Leah M Norona et al. Toxicol Sci. 2016 Dec.

Abstract

Compound-induced liver injury leading to fibrosis remains a challenge for the development of an Adverse Outcome Pathway useful for human risk assessment. Latency to detection and lack of early, systematically detectable biomarkers make it difficult to characterize the dynamic and complex intercellular interactions that occur during progressive liver injury. Here, we demonstrate the utility of bioprinted tissue constructs comprising primary hepatocytes, hepatic stellate cells, and endothelial cells to model methotrexate- and thioacetamide-induced liver injury leading to fibrosis. Repeated, low-concentration exposure to these compounds enabled the detection and differentiation of multiple modes of liver injury, including hepatocellular damage, and progressive fibrogenesis characterized by the deposition and accumulation of fibrillar collagens in patterns analogous to those described in clinical samples obtained from patients with fibrotic liver injury. Transient cytokine production and upregulation of fibrosis-associated genes ACTA2 and COL1A1 mimics hallmark features of a classic wound-healing response.
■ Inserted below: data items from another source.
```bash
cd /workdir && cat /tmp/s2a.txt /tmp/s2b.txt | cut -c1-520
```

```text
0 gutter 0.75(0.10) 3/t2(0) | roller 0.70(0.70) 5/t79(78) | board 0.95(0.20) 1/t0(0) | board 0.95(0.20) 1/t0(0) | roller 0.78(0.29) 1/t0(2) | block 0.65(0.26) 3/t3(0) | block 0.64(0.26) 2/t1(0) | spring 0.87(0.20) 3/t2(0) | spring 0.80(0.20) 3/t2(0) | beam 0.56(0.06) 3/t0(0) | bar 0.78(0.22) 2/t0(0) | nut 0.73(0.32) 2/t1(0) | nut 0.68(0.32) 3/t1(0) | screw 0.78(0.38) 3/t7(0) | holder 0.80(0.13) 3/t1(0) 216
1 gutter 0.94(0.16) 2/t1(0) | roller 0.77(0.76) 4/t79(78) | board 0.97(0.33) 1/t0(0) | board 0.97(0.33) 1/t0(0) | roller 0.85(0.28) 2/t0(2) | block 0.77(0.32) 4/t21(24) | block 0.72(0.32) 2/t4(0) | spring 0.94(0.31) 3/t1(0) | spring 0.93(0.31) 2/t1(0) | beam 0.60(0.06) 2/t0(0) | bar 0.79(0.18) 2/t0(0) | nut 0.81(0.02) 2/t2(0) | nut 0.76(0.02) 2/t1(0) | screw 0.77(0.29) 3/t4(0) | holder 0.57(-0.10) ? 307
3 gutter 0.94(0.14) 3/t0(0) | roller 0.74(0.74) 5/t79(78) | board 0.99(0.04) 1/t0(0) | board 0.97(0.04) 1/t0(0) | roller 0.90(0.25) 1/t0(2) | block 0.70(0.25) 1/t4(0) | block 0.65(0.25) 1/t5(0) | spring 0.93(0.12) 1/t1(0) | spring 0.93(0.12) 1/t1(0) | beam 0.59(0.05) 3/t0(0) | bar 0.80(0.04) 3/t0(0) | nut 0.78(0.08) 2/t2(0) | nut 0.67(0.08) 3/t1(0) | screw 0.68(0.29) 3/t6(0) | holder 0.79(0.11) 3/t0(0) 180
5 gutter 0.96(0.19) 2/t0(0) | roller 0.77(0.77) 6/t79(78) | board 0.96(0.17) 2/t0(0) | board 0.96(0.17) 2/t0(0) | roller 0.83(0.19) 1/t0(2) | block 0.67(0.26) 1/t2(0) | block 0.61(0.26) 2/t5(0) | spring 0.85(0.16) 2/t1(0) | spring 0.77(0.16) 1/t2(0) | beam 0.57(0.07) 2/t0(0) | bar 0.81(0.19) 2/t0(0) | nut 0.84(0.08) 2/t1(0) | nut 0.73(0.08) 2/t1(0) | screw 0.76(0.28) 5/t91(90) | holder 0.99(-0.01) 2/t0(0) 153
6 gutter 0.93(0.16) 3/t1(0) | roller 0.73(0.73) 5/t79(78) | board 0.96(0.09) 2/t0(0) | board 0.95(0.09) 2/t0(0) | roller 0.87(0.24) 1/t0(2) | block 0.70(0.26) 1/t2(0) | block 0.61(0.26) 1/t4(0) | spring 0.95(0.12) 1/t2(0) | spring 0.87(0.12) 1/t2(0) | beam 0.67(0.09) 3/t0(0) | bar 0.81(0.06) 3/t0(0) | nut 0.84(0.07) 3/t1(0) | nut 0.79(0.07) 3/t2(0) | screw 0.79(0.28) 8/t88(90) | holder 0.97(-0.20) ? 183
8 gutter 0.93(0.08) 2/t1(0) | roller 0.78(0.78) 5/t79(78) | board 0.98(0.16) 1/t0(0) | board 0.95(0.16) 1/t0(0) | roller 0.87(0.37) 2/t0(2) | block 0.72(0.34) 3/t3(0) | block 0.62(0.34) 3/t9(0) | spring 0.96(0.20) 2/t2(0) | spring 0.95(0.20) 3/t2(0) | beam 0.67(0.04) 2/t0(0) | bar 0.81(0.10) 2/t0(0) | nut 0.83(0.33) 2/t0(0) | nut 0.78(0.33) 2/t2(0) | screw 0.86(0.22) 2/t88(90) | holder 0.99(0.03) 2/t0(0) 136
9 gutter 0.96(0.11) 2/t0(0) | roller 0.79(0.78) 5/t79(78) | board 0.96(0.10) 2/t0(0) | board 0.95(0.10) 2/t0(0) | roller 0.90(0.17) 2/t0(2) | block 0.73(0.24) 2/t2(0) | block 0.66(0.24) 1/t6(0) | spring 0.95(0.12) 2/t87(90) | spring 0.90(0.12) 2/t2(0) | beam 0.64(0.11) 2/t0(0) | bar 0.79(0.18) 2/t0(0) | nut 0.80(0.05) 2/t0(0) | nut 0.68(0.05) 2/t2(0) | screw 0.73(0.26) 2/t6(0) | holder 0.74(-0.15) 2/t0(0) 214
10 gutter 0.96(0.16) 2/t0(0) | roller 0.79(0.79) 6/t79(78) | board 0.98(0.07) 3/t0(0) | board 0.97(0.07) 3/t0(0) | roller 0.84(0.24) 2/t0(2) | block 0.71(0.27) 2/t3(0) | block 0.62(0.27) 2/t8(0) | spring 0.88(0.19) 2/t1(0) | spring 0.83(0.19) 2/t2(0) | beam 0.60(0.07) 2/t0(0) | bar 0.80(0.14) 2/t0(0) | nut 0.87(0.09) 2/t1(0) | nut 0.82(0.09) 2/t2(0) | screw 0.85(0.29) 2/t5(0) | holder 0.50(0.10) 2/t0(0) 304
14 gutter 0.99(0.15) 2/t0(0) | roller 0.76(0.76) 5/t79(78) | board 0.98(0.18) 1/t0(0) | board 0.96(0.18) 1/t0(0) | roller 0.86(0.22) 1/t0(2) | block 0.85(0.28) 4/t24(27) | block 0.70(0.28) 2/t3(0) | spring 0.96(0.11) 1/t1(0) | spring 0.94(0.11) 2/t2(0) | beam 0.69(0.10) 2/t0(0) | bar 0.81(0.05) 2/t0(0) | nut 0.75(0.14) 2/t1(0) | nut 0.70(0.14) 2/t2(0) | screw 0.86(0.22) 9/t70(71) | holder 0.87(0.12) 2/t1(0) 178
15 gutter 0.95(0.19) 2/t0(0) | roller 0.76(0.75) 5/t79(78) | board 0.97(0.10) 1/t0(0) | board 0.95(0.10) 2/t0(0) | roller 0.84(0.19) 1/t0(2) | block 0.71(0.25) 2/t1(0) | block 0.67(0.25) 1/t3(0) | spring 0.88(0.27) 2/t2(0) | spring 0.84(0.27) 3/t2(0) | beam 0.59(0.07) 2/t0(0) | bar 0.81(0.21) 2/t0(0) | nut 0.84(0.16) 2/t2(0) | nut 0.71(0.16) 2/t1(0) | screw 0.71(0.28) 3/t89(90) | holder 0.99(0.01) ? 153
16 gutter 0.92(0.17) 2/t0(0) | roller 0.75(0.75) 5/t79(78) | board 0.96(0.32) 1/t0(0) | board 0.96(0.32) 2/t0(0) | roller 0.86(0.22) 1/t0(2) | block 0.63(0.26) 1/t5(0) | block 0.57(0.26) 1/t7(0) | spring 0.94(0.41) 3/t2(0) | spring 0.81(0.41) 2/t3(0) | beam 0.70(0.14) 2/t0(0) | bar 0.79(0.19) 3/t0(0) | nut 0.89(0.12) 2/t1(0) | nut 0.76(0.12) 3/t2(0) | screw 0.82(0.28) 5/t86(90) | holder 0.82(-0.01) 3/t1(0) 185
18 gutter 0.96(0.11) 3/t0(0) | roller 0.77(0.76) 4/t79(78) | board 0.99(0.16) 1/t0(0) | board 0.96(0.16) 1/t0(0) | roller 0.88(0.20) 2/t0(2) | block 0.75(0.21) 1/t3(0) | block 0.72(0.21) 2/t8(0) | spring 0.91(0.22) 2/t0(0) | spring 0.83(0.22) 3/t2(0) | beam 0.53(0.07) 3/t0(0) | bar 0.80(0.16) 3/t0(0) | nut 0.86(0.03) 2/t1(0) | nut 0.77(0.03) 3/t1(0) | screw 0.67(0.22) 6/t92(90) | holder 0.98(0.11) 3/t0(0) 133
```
A surge in proinflammatory cytokines (eg, IL-8, IL-1β) during the early culture time period is followed by concentration- and treatment-dependent alterations in immunomodulatory and chemotactic cytokines such as IL-13, IL-6, and MCP-1. These combined data provide strong proof-of-concept that 3D bioprinted liver tissues can recapitulate drug-, chemical-, and TGF-β1-induced fibrogenesis at the cellular, molecular, and histological levels and underscore the value of the model for further exploration of compound-specific fibrogenic responses. This novel system will enable a more comprehensive characterization of key attributes unique to fibrogenic agents during the onset and progression of liver injury as well as mechanistic insights, thus improving compound risk assessment.

Keywords: 3D bioprinted liver; compound-induced liver injury; liver fibrosis in vitro.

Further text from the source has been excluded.